Feasibility of the methods-minimum recruitment rate
Time Frame: Through Study Completion, an Average of 8 Weeks
A minimum recruitment rate of 10 participants per month will be accepted as feasible.
Feasibility of the methods-minimum adherence rate
Time Frame: Through Study Completion, an Average of 8 Weeks
A target minimum adherence rate of 70% of the overall practice sessions will be accepted as feasible.
Feasibility of the methods-adverse events
Time Frame: Through Study Completion, an Average of 8 Weeks
A record sheet was prepared for possible adverse events during the tests and intervention. It includes information about seriousness, expectedness, severity, causality, time, duration of the event and clinical action taken. The numbers of adverse events will be reported.
Change in Leakage Episodes
Time Frame: The assessments will be applied at baseline, 4, 8, and 12 weeks.

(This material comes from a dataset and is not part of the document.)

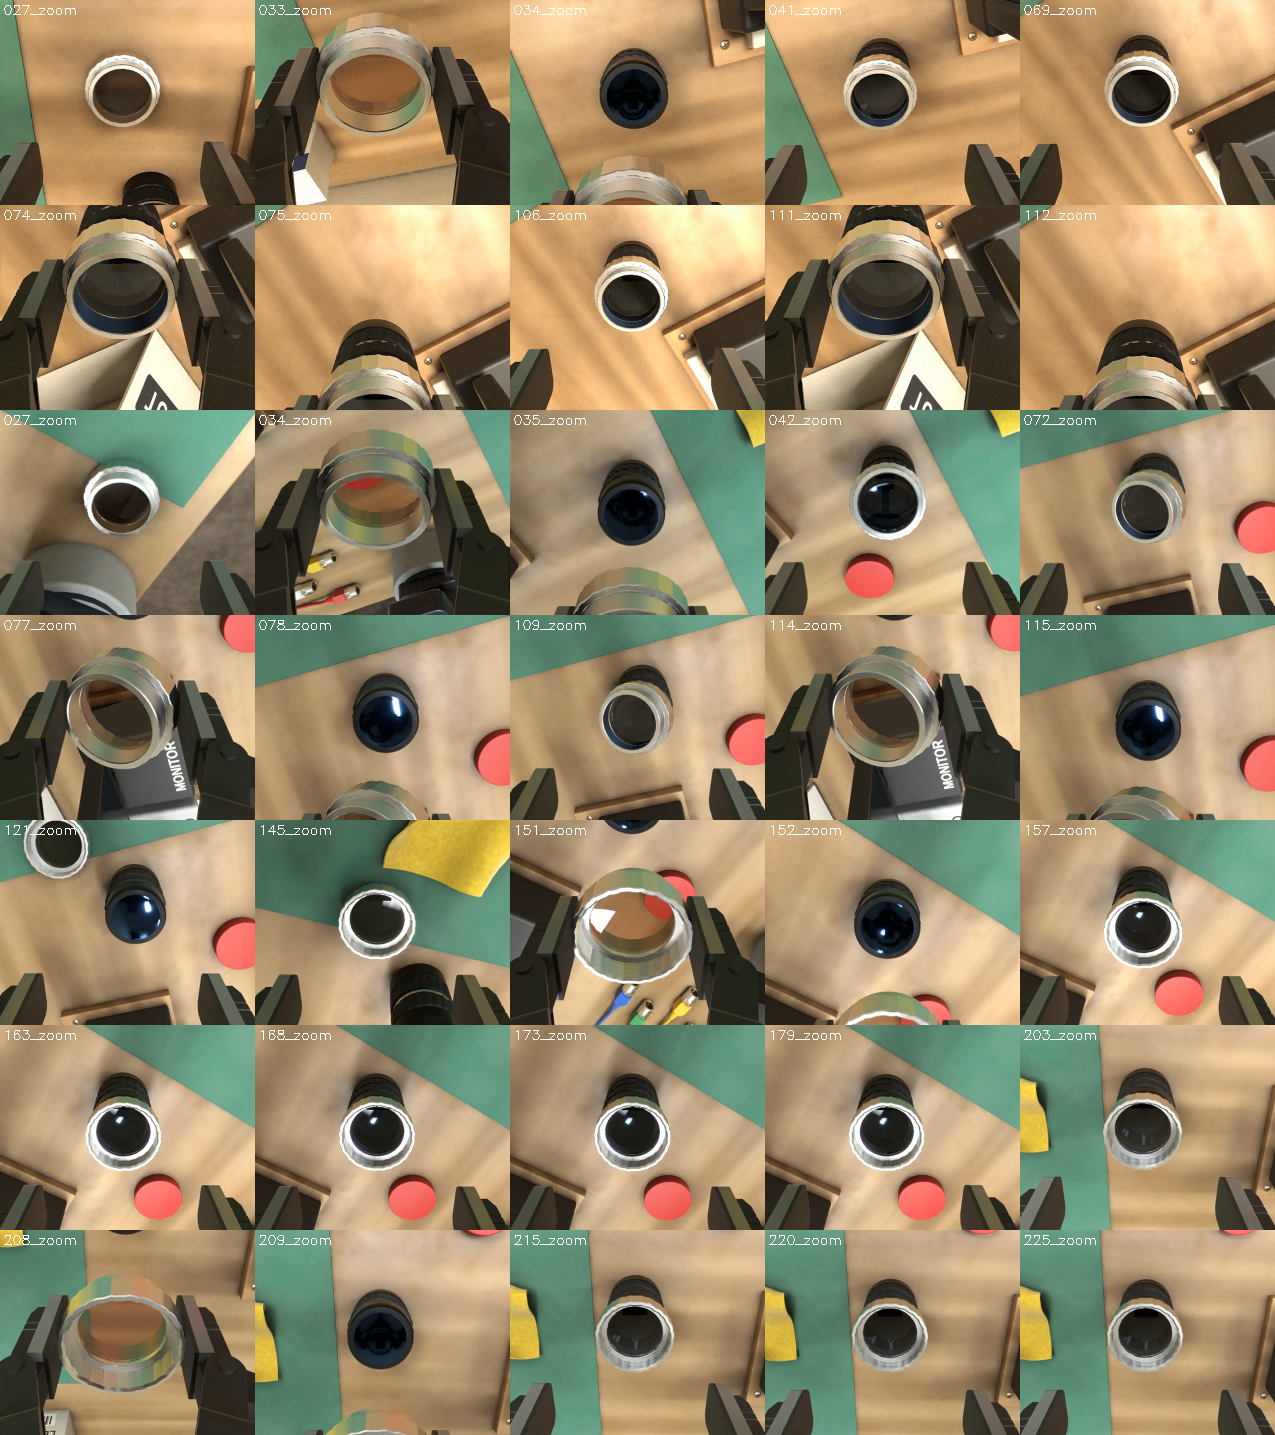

The bladder diary is a form that is used to objectively evaluate the frequency and severity of urinary incontinence. It will be used to determine the leakage episodes. It will be filled in three days by the patients. The amount of fluid taken in the diary, the amount of urine, the number of incontinence and pad change are recorded.
Secondary Outcomes
- Change in Brief International Cognitive Assessment for MS-Symbol Digit Modalities Test Score(The assessments will be applied at baseline and 8 weeks.)
- Expanded Disability Status Scale (EDSS)(The assessment will be applied at baseline.)
- Change in Patient-Determined Disease Steps Scale (PDDS) Score(The assessments will be applied at baseline and 8 weeks.)
- Change in Brief International Cognitive Assessment for MS-Brief Visuospatial Memory Test-Revised Score(The assessments will be applied at baseline and 8 weeks.)
- Change in International Consultation on Incontinence Questionnaire-Urinary Incontinence Short Form Score(The assessments will be applied at baseline, 4, 8, and 12 weeks.)
- Change in Hospital Anxiety and Depression Scale (HADS) Score(The assessments will be applied at baseline, 4, 8, and 12 weeks.)
- Change in the number of falls due to a sense of urgency(The assessments will be applied at baseline and 8 weeks.)
- Change in Brief International Cognitive Assessment for MS-California Verbal Learning Test-Second Edition Score(The assessments will be applied at baseline and 8 weeks.)
- Change in Overactive Bladder-Validated 8-Question (OAB-V8) Score(The assessments will be applied at baseline, 4, 8, and 12 weeks.)
- Change in EuroQOL 5-Dimension 3-Level Questionnaire Score(The assessments will be applied at baseline, 4, 8, and 12 weeks.)
- Change in Pad Usage(The assessments will be applied at baseline, 4, 8, and 12 weeks.)
- Change in Multiple Sclerosis Intimacy and Sexuality Questionnaire-19 (MSISQ-19) Score(The assessments will be applied at baseline, 4, 8, and 12 weeks.)